I would suggest it's 'tough love' time. Tell him you're done and that he has to leave. Refuse to budge and then follow through. Start a new life for yourself. If there's even the teeniest desire in him to change, then this will be the stick of dynamite he needs. However, you might just find that life is sweeter without him.

adollopofthisandthat · 26/02/2022 09:56

Amazing @justtrying11 you are doing great! And as you say who knows what will happen in the future but whatever it is you are looking after, and out for, yourself now; sounds like your DH is working really hard to sort himself out and all credit to him.

I am separated from my DH in the hope that he will do the same, but whether he does or not, me and DC are healing and getting on with our lives.

@BreadGenius this is def the way forward, take care of yourself Flowers

justtrying11 · 26/02/2022 11:00

@adollopofthisandthat

Amazing *@justtrying11* you are doing great! And as you say who knows what will happen in the future but whatever it is you are looking after, and out for, yourself now; sounds like your DH is working really hard to sort himself out and all credit to him.

I am separated from my DH in the hope that he will do the same, but whether he does or not, me and DC are healing and getting on with our lives.

@BreadGenius this is def the way forward, take care of yourself Flowers

Thank you. I feel so much better and I look so much better too. Being in an unhealthy/abusive relationship is draining, it's suffocating. I'd advise anyone in that situation to get therapy. I've needed it for a long time regardless of what happens in the future.

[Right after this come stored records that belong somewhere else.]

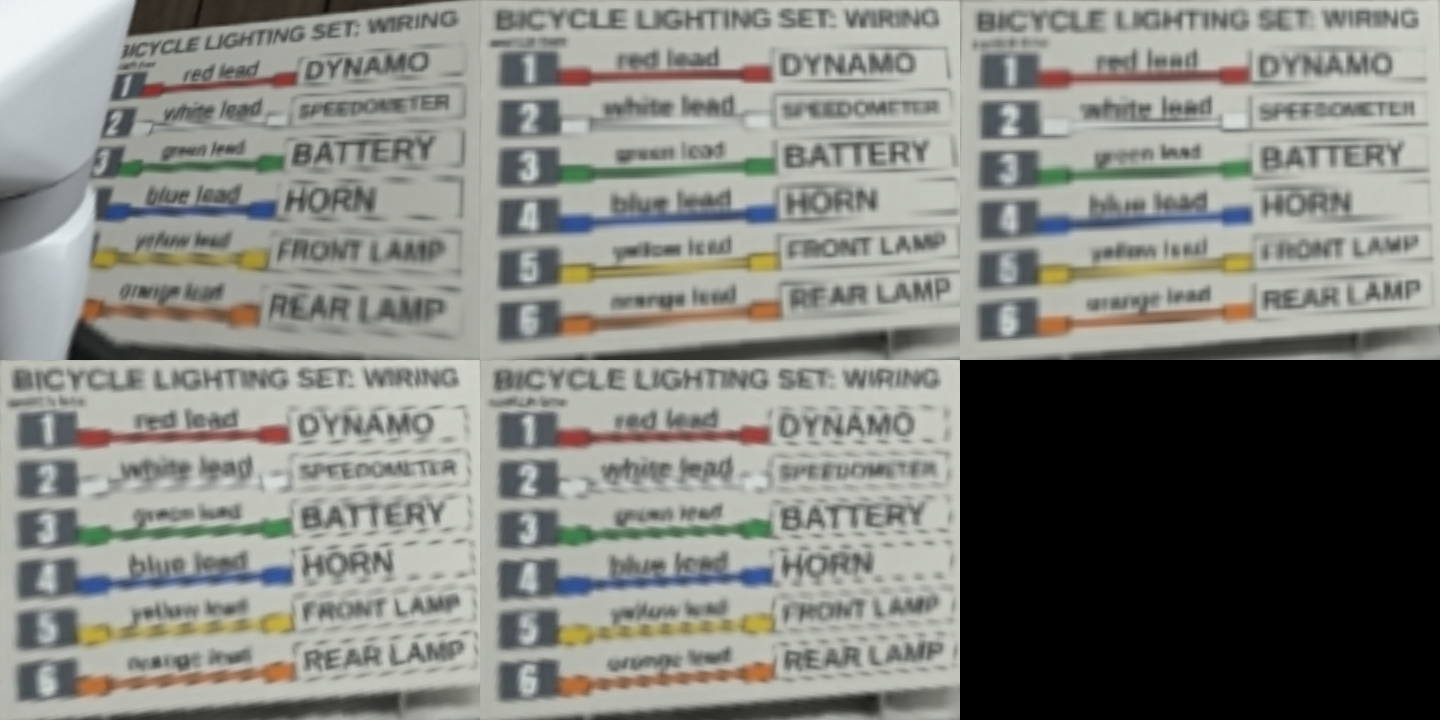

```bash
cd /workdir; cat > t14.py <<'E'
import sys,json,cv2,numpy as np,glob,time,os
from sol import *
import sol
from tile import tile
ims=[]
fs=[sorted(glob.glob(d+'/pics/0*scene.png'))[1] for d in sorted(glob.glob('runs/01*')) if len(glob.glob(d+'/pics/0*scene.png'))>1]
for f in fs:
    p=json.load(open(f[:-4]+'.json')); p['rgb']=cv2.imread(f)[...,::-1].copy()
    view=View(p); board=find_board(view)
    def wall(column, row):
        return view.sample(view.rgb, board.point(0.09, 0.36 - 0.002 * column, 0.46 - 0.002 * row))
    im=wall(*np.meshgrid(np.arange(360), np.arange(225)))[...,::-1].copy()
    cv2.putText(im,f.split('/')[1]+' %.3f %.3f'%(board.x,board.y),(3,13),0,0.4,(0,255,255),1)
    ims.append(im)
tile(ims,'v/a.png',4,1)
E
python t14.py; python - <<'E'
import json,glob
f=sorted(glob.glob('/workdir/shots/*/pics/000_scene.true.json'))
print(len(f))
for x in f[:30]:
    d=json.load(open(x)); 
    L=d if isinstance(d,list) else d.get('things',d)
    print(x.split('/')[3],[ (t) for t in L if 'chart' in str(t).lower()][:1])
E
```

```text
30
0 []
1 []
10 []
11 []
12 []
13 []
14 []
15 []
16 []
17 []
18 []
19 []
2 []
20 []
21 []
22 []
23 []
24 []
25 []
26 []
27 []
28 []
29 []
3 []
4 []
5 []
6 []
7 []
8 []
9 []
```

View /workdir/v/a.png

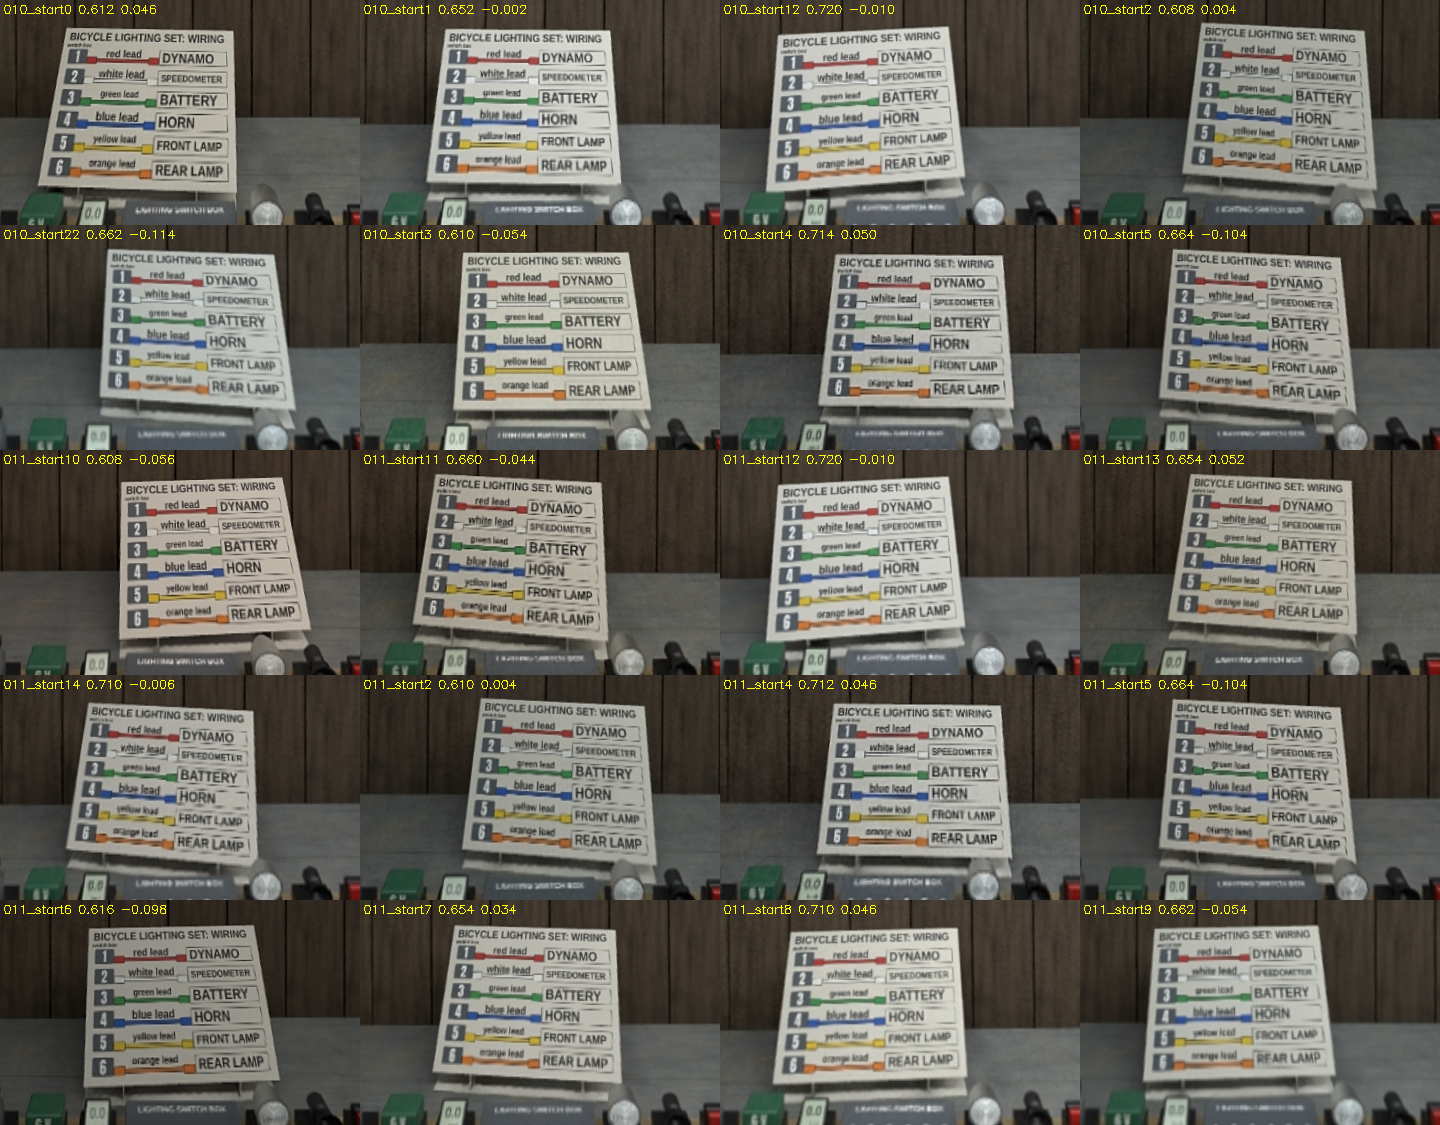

Op - I wish you all the best. I wouldn't hold your breathe on him getting counselling. I'd go for the house for you and your DD. You are allowed to walk away and put yourself first. You are allowed to prioritise you. You are not doing anything wrong by leaving him. You could end up doing him a huge favour in the long run but don't think of it like that - more importantly you are respecting yourself. Use your free time to build your boundaries. Speak to womens aid, they are fantastic. You can get free therapy through them also.

Keep posting on here, keep a diary - whatever it takes for you to get your story out, your thoughts. I found keeping a daily diary incredibly useful. I still have it but I've recently got a new one for the next chapter in my life whatever that will be.

I wish you all the best - please if anything, just make a change for you and your dd Thanks

Pinkbonbon · 26/02/2022 11:48

You know I think it boils down to this - people are innately nice or innately not nice. For the former, being a decent human being is the norm. And yes, they nay deviate from it sometimes but they mostly, are decent, kind, compassionate human beings. The later...well, why would.you want them in your life? Surely the bare minimum in a partner should be that their baseline is 'nice'. Why would you want to spend your life with someone who isn't that? Who struggles to achieve a baseline of basic human decency. Or worse, who has no interest at all in meeting it (despite the lies he may tell when realising you are about to leave).

Life is too short to waste on bad human beings.

JanglyBeads · 26/02/2022 12:13

I'd advise anyone at this stage of their relationship to ring and speak to Women's Aid. You don't have to be experiencing violence, you don't have to be convinced that it's abuse, you don't have to be wanting to LTB! They will listen and help you work out what you want to do, and supply you with advice, contacts etc to achieve that.